The DCE will be constructed as an unlabeled design with two alternatives per choice set. Specifically, we present ten different choice sets, asking respondents to choose between two hypothetical job types (Job A vs. Job B) for their wife and also offering an opt-out option, i.e., refusing both Job A and Job B. In each choice set, job descriptions vary along the following four attributes and levels:
1. Gender composition of the workplace:
- predominantly female
- predominantly male
- mixed
2. Safety of commuting options:
- walking to the workplace
- public transport to the workplace
- long-distance/overnight travel
3. Nature of work
- agriculture
- construction
- office-based (e.g., nurse, teacher, engineer…)
- service- base (e.g., house help, cleaning, sales, factory…)
4. Expected salary
- higher than husband's own income
- equal to husband's own income
- lower than husband's own income
The selection of specific combination of job profiles in the ten choice sets was implemented in the software Ngene. The experimental design that will be used was determined as a D-efficient design based on weak priors for the main effects of the above attributes (without interactions). Statistical efficiency was measured by the D-optimality criterion (D-error), the most widely used metric in this regard. D-optimal or D-efficient designs minimise the determinant of the asymptotic variance-covariance matrix, ensuring minimum variation around the parameter estimates.
Main analysis:
We will firrst employ a conditional logit model (McFadden et al., 1973) for repeated choices to analyse the attributes’ main effects on respondents’ preferences for different job types. Assuming the random utility component to follow an independently and identically distributed
type 1 extreme-value distribution, the conditional logit allows us to estimate the probability of choosing Job A as a function of its attribute levels and the attribute levels of Job B (and vice versa). In addition to estimating the conditional logit to analyse respondents’ choices, we will consider employing a mixed (random parameter) logit, given that it relaxes the independence of irrelevant alternatives (IIA) assumption and removes limitations with regard to unobserved preference heterogeneity. The influence of the four attributes on respondents’ probability of selecting Job A or Job B will then be interpreted using odds ratios. We will further assess predicted probabilities for job selection on each attribute level.

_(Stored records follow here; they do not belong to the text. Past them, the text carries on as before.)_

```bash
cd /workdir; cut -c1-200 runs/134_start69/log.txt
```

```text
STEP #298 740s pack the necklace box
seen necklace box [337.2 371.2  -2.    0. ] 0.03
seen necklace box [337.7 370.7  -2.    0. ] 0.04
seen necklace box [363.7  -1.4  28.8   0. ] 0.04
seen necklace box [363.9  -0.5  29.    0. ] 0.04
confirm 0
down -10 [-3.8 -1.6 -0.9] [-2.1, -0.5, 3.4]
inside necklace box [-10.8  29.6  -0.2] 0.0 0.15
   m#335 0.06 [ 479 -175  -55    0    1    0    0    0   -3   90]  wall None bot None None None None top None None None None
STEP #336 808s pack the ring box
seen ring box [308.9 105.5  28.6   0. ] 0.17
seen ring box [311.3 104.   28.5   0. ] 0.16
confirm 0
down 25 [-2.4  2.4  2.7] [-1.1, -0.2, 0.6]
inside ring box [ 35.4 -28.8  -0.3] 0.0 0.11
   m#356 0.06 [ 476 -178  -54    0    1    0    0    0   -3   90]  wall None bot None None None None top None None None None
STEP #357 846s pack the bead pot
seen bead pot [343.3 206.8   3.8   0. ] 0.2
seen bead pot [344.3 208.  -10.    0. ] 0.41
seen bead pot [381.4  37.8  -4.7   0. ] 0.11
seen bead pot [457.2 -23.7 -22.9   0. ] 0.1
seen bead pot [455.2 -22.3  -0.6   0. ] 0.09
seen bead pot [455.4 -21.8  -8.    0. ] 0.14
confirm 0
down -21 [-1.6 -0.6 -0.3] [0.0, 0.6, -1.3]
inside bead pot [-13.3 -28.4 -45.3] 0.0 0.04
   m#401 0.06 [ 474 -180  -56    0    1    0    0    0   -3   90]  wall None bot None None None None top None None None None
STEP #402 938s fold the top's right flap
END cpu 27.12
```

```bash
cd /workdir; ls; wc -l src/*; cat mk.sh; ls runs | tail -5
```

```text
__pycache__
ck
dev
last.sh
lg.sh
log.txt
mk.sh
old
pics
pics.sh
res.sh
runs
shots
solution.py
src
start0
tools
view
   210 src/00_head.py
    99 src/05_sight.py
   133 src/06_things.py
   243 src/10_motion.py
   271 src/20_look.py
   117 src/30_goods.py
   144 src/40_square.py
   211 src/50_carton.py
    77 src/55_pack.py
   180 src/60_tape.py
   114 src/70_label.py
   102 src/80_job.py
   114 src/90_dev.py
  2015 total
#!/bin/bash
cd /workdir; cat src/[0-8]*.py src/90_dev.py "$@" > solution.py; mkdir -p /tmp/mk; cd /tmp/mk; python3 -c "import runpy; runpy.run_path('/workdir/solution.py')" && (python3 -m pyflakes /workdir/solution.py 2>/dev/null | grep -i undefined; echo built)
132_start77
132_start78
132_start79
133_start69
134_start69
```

Based on the weak priors employed in the experimental design, we expect the following directions for the respective attributes:
1. Respondents will be more likely to opt for a job with predominantly female colleagues, followed by mixed workspaces, with predominantly male workspaces being the least preferred option.
2. Respondents will prefer travel by foot over travel by public transport over overnight travel.
3. Respondents will reveal a preference for service- and office-based jobs over agricultural jobs. Construction work will be the least preferred option.
4. Respondents will have a higher preference for women earning less than their own income (in view of status threats), followed by equal income levels and then more than their own income.
In addition to the main effects, we will assess whether certain individual-level characteristics predict differences in the importance of each attribute for respondents’ choices. To this end, we will extend the conditional logit model by adding individual-level predictors of a potential
heterogeneity in attribute-based prioritization preferences. This hybrid conditional logit model will allow us to assess systematic heterogeneity in preferences arising from observed socioeconomic and other individual-level characteristics by interacting the latter with a certain
attribute level.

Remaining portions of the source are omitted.